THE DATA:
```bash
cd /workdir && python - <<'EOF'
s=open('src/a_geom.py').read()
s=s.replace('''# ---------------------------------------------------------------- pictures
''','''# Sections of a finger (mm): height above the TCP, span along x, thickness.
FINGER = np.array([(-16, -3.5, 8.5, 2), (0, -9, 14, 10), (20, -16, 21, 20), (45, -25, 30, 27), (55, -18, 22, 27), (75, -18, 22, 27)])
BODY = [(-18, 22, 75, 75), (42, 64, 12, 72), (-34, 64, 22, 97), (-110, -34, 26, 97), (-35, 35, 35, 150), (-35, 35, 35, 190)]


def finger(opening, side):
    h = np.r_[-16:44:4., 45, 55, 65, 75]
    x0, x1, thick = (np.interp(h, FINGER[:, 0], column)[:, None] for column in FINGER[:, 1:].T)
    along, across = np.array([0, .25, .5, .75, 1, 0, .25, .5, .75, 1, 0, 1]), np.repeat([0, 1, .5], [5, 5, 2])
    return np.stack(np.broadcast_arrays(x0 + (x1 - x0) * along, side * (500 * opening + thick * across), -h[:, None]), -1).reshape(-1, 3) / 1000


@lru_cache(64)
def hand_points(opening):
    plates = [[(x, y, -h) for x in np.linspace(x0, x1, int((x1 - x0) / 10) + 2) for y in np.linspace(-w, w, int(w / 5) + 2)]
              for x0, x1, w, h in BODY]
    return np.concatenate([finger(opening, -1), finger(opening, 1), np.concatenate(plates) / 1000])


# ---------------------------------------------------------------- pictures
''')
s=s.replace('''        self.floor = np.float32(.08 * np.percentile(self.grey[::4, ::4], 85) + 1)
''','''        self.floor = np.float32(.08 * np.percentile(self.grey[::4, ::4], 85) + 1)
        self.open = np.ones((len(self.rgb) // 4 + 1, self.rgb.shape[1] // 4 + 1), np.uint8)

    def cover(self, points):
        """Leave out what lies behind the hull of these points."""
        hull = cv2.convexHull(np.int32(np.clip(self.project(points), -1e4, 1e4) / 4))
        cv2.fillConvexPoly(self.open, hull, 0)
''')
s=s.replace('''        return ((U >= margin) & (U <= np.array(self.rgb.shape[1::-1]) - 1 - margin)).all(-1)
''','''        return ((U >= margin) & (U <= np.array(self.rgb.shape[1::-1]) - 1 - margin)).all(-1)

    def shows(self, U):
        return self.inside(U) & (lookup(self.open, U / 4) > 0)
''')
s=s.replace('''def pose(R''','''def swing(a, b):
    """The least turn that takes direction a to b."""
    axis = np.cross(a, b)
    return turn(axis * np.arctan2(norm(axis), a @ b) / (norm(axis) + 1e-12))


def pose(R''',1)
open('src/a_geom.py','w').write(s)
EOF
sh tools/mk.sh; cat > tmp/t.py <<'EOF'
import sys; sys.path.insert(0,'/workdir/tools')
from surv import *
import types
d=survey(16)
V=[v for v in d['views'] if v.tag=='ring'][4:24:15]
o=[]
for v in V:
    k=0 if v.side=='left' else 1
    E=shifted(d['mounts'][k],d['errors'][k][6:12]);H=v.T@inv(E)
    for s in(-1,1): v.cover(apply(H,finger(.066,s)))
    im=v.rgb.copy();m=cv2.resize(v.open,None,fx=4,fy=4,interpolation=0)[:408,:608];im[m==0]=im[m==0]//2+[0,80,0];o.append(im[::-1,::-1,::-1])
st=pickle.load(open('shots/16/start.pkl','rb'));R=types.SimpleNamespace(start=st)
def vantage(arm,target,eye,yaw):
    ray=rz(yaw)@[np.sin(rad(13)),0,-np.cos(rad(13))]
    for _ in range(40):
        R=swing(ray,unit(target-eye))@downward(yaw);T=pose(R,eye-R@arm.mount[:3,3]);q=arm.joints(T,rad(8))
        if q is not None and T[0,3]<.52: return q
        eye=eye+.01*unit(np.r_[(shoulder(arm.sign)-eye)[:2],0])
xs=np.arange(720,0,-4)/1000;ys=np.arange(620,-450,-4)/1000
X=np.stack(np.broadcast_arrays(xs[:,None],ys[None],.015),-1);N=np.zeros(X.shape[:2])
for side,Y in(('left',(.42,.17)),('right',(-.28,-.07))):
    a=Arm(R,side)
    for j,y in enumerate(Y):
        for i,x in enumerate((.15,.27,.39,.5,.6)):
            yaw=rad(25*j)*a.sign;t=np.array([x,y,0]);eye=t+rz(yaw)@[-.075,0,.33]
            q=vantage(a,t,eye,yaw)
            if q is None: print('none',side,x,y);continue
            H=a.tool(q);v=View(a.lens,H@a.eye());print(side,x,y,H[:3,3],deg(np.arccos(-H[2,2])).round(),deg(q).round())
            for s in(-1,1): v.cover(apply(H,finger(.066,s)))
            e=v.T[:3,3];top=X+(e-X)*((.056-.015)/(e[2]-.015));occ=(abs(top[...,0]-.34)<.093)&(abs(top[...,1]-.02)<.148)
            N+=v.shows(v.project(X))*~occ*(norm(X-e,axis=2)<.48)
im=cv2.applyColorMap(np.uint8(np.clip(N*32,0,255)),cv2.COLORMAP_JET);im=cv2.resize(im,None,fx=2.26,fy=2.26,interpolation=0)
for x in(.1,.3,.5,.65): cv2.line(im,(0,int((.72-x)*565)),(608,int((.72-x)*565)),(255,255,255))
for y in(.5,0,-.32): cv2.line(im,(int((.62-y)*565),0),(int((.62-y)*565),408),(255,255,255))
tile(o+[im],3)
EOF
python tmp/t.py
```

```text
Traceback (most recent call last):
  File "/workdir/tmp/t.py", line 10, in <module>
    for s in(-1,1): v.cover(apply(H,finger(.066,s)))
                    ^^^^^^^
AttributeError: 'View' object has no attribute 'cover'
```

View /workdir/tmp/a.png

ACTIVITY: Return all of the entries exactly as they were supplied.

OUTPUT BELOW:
```bash
cd /workdir && python - <<'EOF'
s=open('src/a_geom.py').read()
s=s.replace('''# ---------------------------------------------------------------- pictures
''','''# Sections of a finger (mm): height above the TCP, span along x, thickness.
FINGER = np.array([(-16, -3.5, 8.5, 2), (0, -9, 14, 10), (20, -16, 21, 20), (45, -25, 30, 27), (55, -18, 22, 27), (75, -18, 22, 27)])
BODY = [(-18, 22, 75, 75), (42, 64, 12, 72), (-34, 64, 22, 97), (-110, -34, 26, 97), (-35, 35, 35, 150), (-35, 35, 35, 190)]


def finger(opening, side):
    h = np.r_[-16:44:4., 45, 55, 65, 75]
    x0, x1, thick = (np.interp(h, FINGER[:, 0], column)[:, None] for column in FINGER[:, 1:].T)
    along, across = np.array([0, .25, .5, .75, 1, 0, .25, .5, .75, 1, 0, 1]), np.repeat([0, 1, .5], [5, 5, 2])
    return np.stack(np.broadcast_arrays(x0 + (x1 - x0) * along, side * (500 * opening + thick * across), -h[:, None]), -1).reshape(-1, 3) / 1000


@lru_cache(64)
def hand_points(opening):
    plates = [[(x, y, -h) for x in np.linspace(x0, x1, int((x1 - x0) / 10) + 2) for y in np.linspace(-w, w, int(w / 5) + 2)]
              for x0, x1, w, h in BODY]
    return np.concatenate([finger(opening, -1), finger(opening, 1), np.concatenate(plates) / 1000])


# ---------------------------------------------------------------- pictures
''')
s=s.replace('''        self.floor = np.float32(.08 * np.percentile(self.grey[::4, ::4], 85) + 1)
''','''        self.floor = np.float32(.08 * np.percentile(self.grey[::4, ::4], 85) + 1)
        self.open = np.ones((len(self.rgb) // 4 + 1, self.rgb.shape[1] // 4 + 1), np.uint8)

    def cover(self, points):
        """Leave out what lies behind the hull of these points."""
        hull = cv2.convexHull(np.int32(np.clip(self.project(points), -1e4, 1e4) / 4))
        cv2.fillConvexPoly(self.open, hull, 0)
''')
s=s.replace('''        return ((U >= margin) & (U <= np.array(self.rgb.shape[1::-1]) - 1 - margin)).all(-1)
''','''        return ((U >= margin) & (U <= np.array(self.rgb.shape[1::-1]) - 1 - margin)).all(-1)

    def shows(self, U):
        return self.inside(U) & (lookup(self.open, U / 4) > 0)
''')
s=s.replace('''def pose(R''','''def swing(a, b):
    """The least turn that takes direction a to b."""
    axis = np.cross(a, b)
    return turn(axis * np.arctan2(norm(axis), a @ b) / (norm(axis) + 1e-12))


def pose(R''',1)
open('src/a_geom.py','w').write(s)
EOF
sh tools/mk.sh; cat > tmp/t.py <<'EOF'
import sys; sys.path.insert(0,'/workdir/tools')
from surv import *
import types
d=survey(16)
V=[v for v in d['views'] if v.tag=='ring'][4:24:15]
o=[]
for v in V:
    k=0 if v.side=='left' else 1
    E=shifted(d['mounts'][k],d['errors'][k][6:12]);H=v.T@inv(E)
    for s in(-1,1): v.cover(apply(H,finger(.066,s)))
    im=v.rgb.copy();m=cv2.resize(v.open,None,fx=4,fy=4,interpolation=0)[:408,:608];im[m==0]=im[m==0]//2+[0,80,0];o.append(im[::-1,::-1,::-1])
st=pickle.load(open('shots/16/start.pkl','rb'));R=types.SimpleNamespace(start=st)
def vantage(arm,target,eye,yaw):
    ray=rz(yaw)@[np.sin(rad(13)),0,-np.cos(rad(13))]
    for _ in range(40):
        R=swing(ray,unit(target-eye))@downward(yaw);T=pose(R,eye-R@arm.mount[:3,3]);q=arm.joints(T,rad(8))
        if q is not None and T[0,3]<.52: return q
        eye=eye+.01*unit(np.r_[(shoulder(arm.sign)-eye)[:2],0])
xs=np.arange(720,0,-4)/1000;ys=np.arange(620,-450,-4)/1000
X=np.stack(np.broadcast_arrays(xs[:,None],ys[None],.015),-1);N=np.zeros(X.shape[:2])
for side,Y in(('left',(.42,.17)),('right',(-.28,-.07))):
    a=Arm(R,side)
    for j,y in enumerate(Y):
        for i,x in enumerate((.15,.27,.39,.5,.6)):
            yaw=rad(25*j)*a.sign;t=np.array([x,y,0]);eye=t+rz(yaw)@[-.075,0,.33]
            q=vantage(a,t,eye,yaw)
            if q is None: print('none',side,x,y);continue
            H=a.tool(q);v=View(a.lens,H@a.eye());print(side,x,y,H[:3,3],deg(np.arccos(-H[2,2])).round(),deg(q).round())
            for s in(-1,1): v.cover(apply(H,finger(.066,s)))
            e=v.T[:3,3];top=X+(e-X)*((.056-.015)/(e[2]-.015));occ=(abs(top[...,0]-.34)<.093)&(abs(top[...,1]-.02)<.148)
            N+=v.shows(v.project(X))*~occ*(norm(X-e,axis=2)<.48)
im=cv2.applyColorMap(np.uint8(np.clip(N*32,0,255)),cv2.COLORMAP_JET);im=cv2.resize(im,None,fx=2.26,fy=2.26,interpolation=0)
for x in(.1,.3,.5,.65): cv2.line(im,(0,int((.72-x)*565)),(608,int((.72-x)*565)),(255,255,255))
for y in(.5,0,-.32): cv2.line(im,(int((.62-y)*565),0),(int((.62-y)*565),408),(255,255,255))
tile(o+[im],3)
EOF
python tmp/t.py
```

```text
Traceback (most recent call last):
  File "/workdir/tmp/t.py", line 10, in <module>
    for s in(-1,1): v.cover(apply(H,finger(.066,s)))
                    ^^^^^^^
AttributeError: 'View' object has no attribute 'cover'
```

View /workdir/tmp/a.png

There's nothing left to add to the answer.